Figure 2. Individuals from two sites in central New Jersey show differentiated head height. ANCOVA (SVL × Sex) F = 4.631, P = 0.041.

Using a geometric morphometric approach, I analyzed inter-population variation of four urban and suburban S. dekayi populations (three from my study sites and one from Van Cortlandt Park, New York City preserved in AMNH) with 13 landmarks of the dorsal view of the head (Figure 3). Preliminary results show that it is possible to discriminate the four populations by their head shapes (Figure 4).

Figure 3. 13 landmarks on the dorsal view of the head of S. dekayi used for the geometric morphometrics study.
Figure 4. Canonical variates analysis (CVA) plot using CV1 and CV2. CV1 and CV1 account for 88.5% of the inter-population variation of head shape among four populations. Ellipses are 90% confidence ellipses.
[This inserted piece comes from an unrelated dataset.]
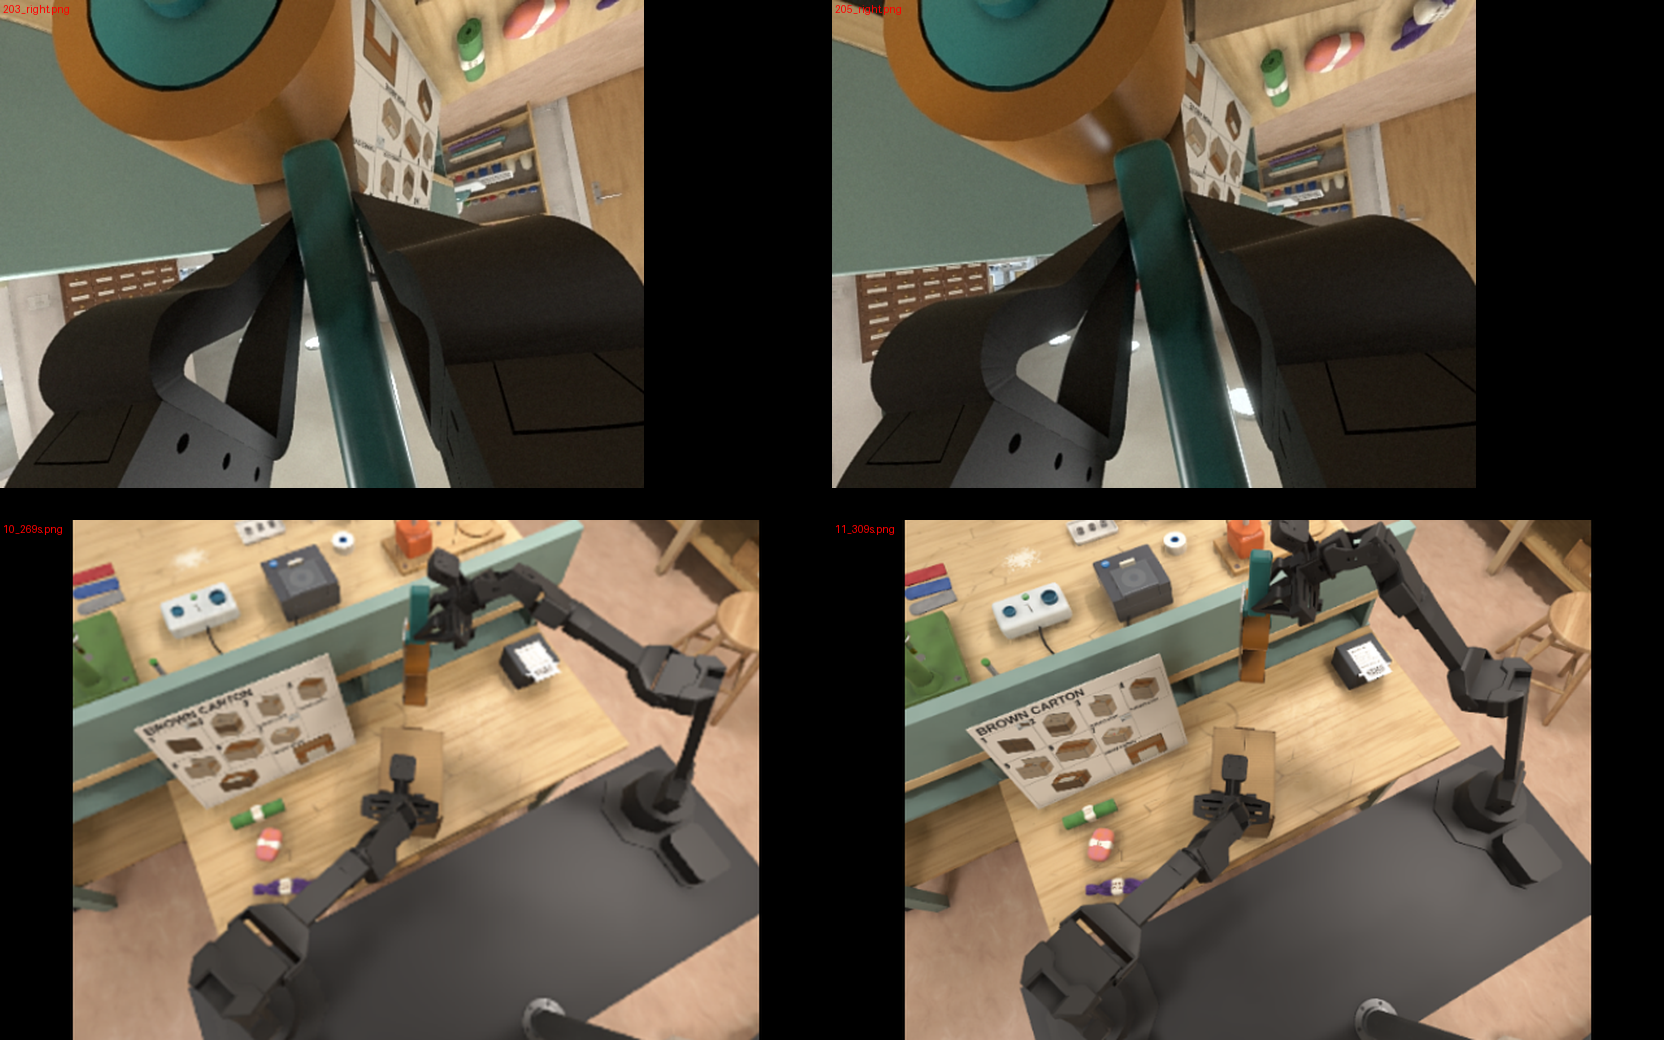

Population Ecology of Urban Storeria dekayi

I am trying to apply the Huggins closed captures form of the robust design model to estimate urban Storeria dekayi population size using capture-mark-recapture data. I identify recaptured individuals based on their unique head markings (Figure 5). Initial results suggest that S. dekayi is an urban adaptor that can sustain exceptionally high population densities in urban environments. For example, an estimate from a green space at my Newark study site gives a rough total population size of 22 ± 8 individuals, and a density of one individual every 17 m2 of space.

Figure 5. A simplified diagram of the urban S. dekayi population estimation process.

Feeding Ecology of Urban Storeria dekayi

Although Storeria dekayi is known to be a diet specialist that primarily feeds on land gastropods and earthworms, feeding ecology of this common snake species have rarely been documented besides several simple observational and stomach content examination attempts. I am applying the quadrat sampling method to survey the snake's potential prey community at my study sites (Figure 6; Figure 7). I also plan to do a series of diet preference tests to investigate if S. dekayi would prefer certain prey species over the others, and if S. dekayi from populations of different urbanization levels display differential prey preference patterns. Preliminary data gathered from quadrat samplings and regurgitated food (consumed preys that are occasionally thrown up by snakes upon capture) from one of my study sites (Perth Amboy) suggest that S. dekayi might display selective predation on different earthworm species.

Figure 6. A PVC quadrat used to sample earthworms.
Figure 7. Some earthworm specimens obtained from one sampling attempt at Highwood Hills Park, Leonia.